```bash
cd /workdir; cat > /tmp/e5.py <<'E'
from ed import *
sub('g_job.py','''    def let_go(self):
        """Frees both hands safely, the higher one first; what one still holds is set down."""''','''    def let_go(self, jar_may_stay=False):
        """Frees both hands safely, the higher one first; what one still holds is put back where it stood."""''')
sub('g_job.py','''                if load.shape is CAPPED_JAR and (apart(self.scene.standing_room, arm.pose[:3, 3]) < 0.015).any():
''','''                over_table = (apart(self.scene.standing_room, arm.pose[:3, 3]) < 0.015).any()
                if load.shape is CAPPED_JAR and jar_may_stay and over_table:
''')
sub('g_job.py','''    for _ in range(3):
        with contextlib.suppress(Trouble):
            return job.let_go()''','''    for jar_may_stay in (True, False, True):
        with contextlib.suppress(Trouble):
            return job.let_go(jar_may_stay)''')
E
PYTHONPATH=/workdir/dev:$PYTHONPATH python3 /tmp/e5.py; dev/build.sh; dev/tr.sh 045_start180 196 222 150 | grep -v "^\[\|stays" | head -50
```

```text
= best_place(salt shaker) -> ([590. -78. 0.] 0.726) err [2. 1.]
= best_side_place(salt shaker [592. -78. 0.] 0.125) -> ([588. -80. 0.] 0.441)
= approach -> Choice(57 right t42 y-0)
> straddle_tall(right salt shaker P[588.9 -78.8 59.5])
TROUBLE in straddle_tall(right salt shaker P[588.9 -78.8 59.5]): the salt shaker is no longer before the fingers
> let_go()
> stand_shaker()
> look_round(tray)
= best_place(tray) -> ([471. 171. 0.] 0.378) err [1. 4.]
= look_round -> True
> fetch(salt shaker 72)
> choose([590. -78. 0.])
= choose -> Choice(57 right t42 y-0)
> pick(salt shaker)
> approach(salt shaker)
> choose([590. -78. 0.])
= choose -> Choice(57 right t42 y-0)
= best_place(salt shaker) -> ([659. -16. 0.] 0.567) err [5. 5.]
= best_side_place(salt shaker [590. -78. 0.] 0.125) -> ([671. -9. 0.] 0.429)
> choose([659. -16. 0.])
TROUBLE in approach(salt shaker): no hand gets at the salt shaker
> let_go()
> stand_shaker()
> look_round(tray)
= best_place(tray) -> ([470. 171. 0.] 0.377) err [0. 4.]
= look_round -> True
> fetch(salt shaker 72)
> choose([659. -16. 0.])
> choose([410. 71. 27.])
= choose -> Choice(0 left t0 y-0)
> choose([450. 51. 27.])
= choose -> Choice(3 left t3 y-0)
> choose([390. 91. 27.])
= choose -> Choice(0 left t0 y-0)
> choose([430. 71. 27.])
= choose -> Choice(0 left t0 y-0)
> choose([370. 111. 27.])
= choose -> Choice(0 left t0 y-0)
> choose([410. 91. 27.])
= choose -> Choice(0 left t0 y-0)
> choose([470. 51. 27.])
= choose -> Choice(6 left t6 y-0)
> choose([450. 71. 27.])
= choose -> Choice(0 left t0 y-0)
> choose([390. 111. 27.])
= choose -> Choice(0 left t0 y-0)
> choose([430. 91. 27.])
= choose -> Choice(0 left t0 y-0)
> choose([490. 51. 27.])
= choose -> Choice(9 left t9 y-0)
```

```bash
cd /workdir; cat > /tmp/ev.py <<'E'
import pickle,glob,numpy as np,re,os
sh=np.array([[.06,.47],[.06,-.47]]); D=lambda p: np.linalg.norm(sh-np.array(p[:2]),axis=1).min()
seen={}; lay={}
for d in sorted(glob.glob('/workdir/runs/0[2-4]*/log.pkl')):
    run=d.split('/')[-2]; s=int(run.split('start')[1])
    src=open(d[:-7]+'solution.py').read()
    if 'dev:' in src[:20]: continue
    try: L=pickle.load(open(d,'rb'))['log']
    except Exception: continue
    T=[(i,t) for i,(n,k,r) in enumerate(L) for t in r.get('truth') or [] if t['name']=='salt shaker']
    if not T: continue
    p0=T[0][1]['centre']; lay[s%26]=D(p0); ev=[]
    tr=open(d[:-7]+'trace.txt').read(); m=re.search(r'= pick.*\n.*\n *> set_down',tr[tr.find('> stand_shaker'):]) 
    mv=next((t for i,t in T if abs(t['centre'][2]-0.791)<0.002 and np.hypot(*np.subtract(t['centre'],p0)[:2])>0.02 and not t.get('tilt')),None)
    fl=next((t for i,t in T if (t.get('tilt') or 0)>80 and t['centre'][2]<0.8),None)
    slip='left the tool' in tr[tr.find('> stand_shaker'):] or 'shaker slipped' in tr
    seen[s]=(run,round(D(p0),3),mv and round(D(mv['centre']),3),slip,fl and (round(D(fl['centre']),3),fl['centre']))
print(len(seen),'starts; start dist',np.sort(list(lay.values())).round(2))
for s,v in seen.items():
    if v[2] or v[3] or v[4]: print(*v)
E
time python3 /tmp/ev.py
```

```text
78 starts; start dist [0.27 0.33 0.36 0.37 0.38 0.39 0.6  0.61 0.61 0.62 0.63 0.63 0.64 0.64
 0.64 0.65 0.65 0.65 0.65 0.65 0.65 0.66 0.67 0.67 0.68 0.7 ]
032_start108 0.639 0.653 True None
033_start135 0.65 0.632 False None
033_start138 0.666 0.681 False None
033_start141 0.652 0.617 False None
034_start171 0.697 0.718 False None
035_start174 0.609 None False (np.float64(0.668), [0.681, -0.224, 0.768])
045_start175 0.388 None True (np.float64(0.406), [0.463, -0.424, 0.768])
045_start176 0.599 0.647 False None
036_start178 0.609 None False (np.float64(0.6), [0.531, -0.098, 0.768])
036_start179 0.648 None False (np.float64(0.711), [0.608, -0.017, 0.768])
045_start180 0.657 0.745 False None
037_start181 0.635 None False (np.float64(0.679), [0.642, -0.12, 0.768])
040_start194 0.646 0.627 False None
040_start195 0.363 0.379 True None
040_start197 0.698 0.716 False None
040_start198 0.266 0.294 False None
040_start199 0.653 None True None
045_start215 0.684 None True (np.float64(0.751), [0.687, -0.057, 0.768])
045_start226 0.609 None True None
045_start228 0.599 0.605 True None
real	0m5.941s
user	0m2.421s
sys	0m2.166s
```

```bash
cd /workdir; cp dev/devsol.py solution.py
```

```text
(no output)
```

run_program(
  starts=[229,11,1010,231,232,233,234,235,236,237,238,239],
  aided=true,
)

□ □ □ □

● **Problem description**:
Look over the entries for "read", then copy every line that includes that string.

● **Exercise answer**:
    src=open(d[:-7]+'solution.py').read()
    tr=open(d[:-7]+'trace.txt').read(); m=re.search(r'= pick.*\n.*\n *> set_down',tr[tr.find('> stand_shaker'):]) 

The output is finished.